Proceedings of International Conference on Perovskite Thin Film Photovoltaics and Perovskite Photonics and Optoelectronics (NIPHO25)
Publication date: 24th April 2025
Mixed tin-lead (Sn-Pb) halide perovskites, with their tuneable bandgaps (1.2–1.4 eV), show great promise for the development of highly efficient all-perovskite tandem solar cells. However, achieving commercial viability and stabilized high efficiency for Sn-Pb perovskite solar cells (PSCs) presents numerous challenges. Among various optimization strategies, incorporating additives has proven critical in modulating the crystallization of Sn-Pb halide perovskites. Despite the widespread use of additives to improve performance, the detailed photophysical mechanisms remain unclear.
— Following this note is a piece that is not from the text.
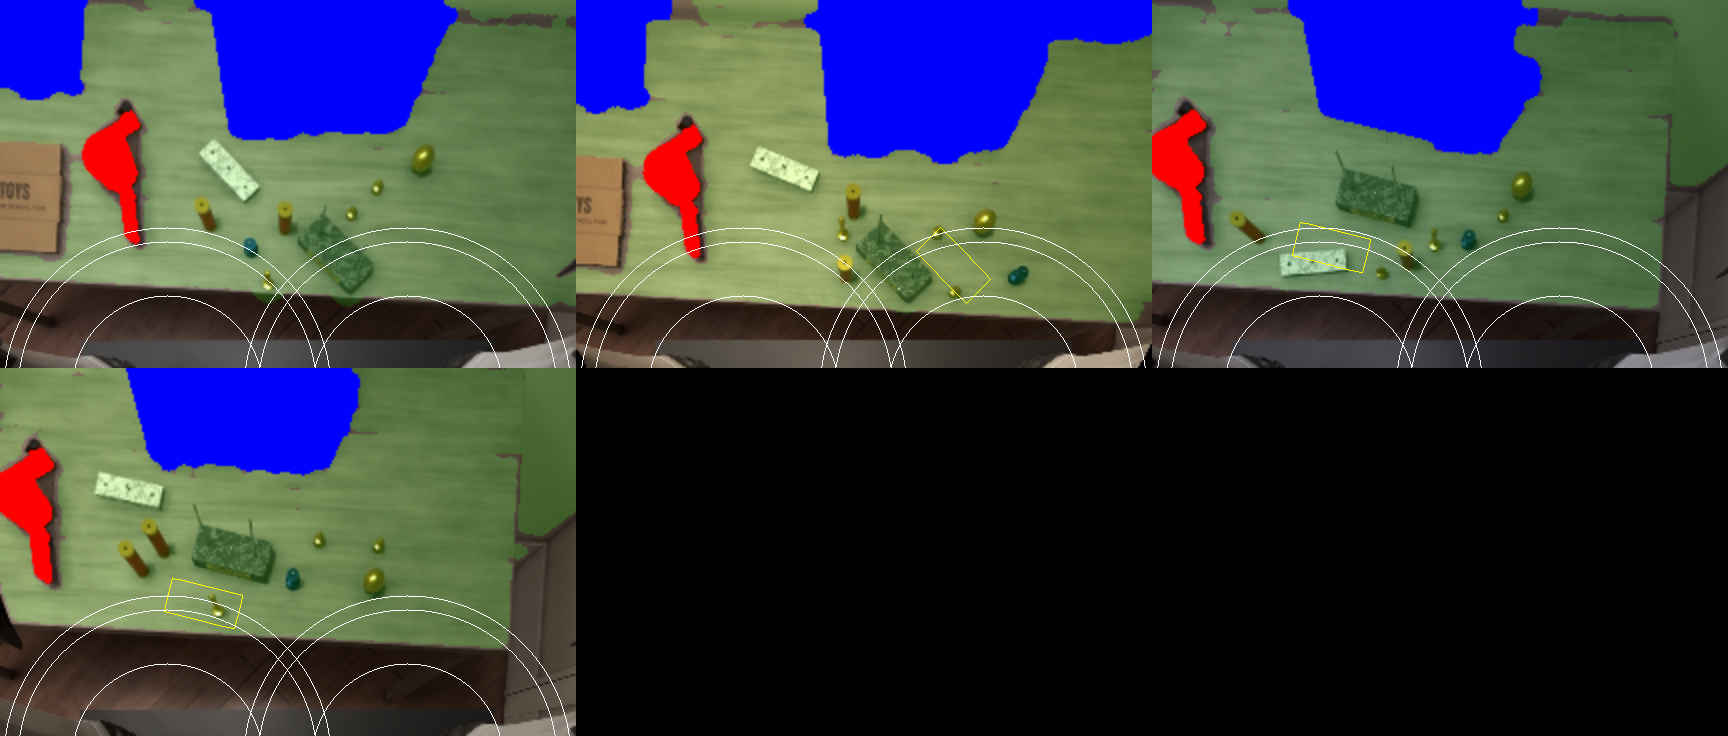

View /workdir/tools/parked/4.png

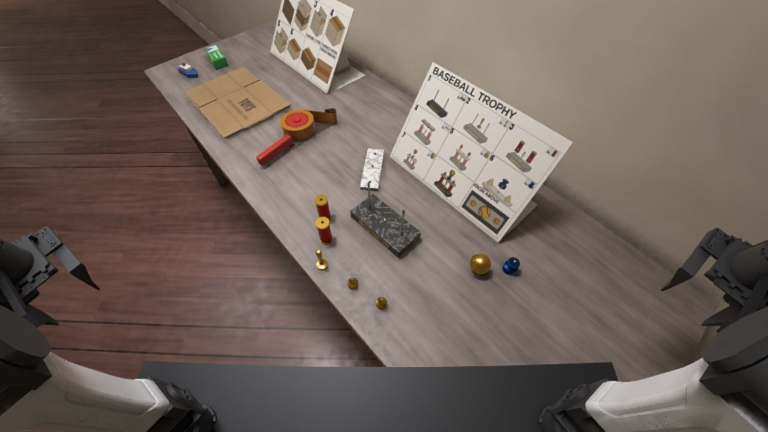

In this work, we elucidate the mechanistic role of guanidinium thiocyanate, a chaotropic agent, in the crystallization of Sn-Pb halide perovskites. We combine hyperspectral imaging with real-time in-situ photoluminescence spectroscopy, to study the crystallization process of Sn-Pb halide perovskites. Our findings reveal that the chaotropic agent modulates the crystal growth rate during perovskite crystallization, resulting in more homogeneous films with reduced non-radiative recombination. We challenge the common assumption that crystallization stops once the solvent evaporates by identifying photoluminescence variations during the cooldown process. The resulting films exhibit a photoluminescence quantum yield of 7.28% and a charge carrier lifetime exceeding 11 µs, leading to a device efficiency of 22.34% and a fill factor of over 80%. This work provides a fundamental understanding of additive-mediated crystal growth and transient cooldown dynamics, advancing the design of high-quality Sn-Pb perovskites for efficient and stable optoelectronics.